I suggest the following recommendations:
- Credit bureaus: Information on African SMEs remain scarce and difficult to acquire. There are still too few credit bureaus across Africa. Ample opportunities exist for filling this gap
- Regulatory sandboxes: African governments would need help to make this approach work. Singapore has huge expertise and through MAS, has been reaching out to African countries to facilitate exchange of knowledge and expertise.
- Financial trust corridors: Following in Singapore’s example, other key international trade partners to African countries could similarly establish financial trust corridors that FinTech allows to be done relatively easily.
- DeFi-friendliness: DeFi relies on blockchain and tokens. If stablecoins continue to be difficult to interoperate/exchange with fiat currencies or CBDCs, the potential advantages for dealing with the financing constraints faced by African SMEs would be lost.
- Financial literacy campaigns: Most managers of African SMEs are not financially literate enough. FinTech adds complexity to what was already a difficult subject. Financial and FinTech literacy campaigns are therefore required to bridge the knowledge gap.

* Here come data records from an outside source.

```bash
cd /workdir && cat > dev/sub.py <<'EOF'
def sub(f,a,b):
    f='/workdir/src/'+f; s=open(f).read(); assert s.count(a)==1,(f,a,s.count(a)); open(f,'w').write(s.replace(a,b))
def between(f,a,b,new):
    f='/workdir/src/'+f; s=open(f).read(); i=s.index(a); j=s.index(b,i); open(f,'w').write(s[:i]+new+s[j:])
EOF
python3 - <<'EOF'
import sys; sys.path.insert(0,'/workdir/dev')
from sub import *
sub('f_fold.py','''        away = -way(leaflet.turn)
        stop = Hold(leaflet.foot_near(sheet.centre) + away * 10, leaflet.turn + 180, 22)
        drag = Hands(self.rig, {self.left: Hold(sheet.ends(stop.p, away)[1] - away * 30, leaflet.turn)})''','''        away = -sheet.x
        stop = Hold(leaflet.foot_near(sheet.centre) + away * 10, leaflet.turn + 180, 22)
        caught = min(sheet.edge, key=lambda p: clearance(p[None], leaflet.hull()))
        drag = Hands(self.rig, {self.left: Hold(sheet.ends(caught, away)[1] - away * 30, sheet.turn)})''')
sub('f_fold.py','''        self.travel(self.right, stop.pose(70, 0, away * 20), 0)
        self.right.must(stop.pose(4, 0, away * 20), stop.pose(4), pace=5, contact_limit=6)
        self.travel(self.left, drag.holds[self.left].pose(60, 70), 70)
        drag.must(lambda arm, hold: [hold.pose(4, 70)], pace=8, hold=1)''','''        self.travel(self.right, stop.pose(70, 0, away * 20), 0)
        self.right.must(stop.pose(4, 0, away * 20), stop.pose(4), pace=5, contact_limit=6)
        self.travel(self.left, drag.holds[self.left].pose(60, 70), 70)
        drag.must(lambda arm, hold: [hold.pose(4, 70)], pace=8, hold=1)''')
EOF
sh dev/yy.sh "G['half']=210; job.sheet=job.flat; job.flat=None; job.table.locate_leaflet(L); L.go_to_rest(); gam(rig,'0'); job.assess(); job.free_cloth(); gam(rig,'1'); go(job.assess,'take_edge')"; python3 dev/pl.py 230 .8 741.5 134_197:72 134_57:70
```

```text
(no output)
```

- Government SME-focused support programmes: Without governments’ financial guarantees, tax concessions, etc., African SMEs would continue to be seen as overly risky by banks and financial institutions.
- Mulilateral lending support: Government facilitation might still not be enough. Multilateral lending institutions, from the AfDB, IFC to the World Bank, have numerous programmes targetting African SME lending that could be scaled up for effectiveness, especially towards FinTech approaches.
- Tech infrastructure build-up: FinTech relies on power and information and communication technology (ICT) infrastructure, which continue to underwhelm in most African countries and would require significant investments to upgrade or build.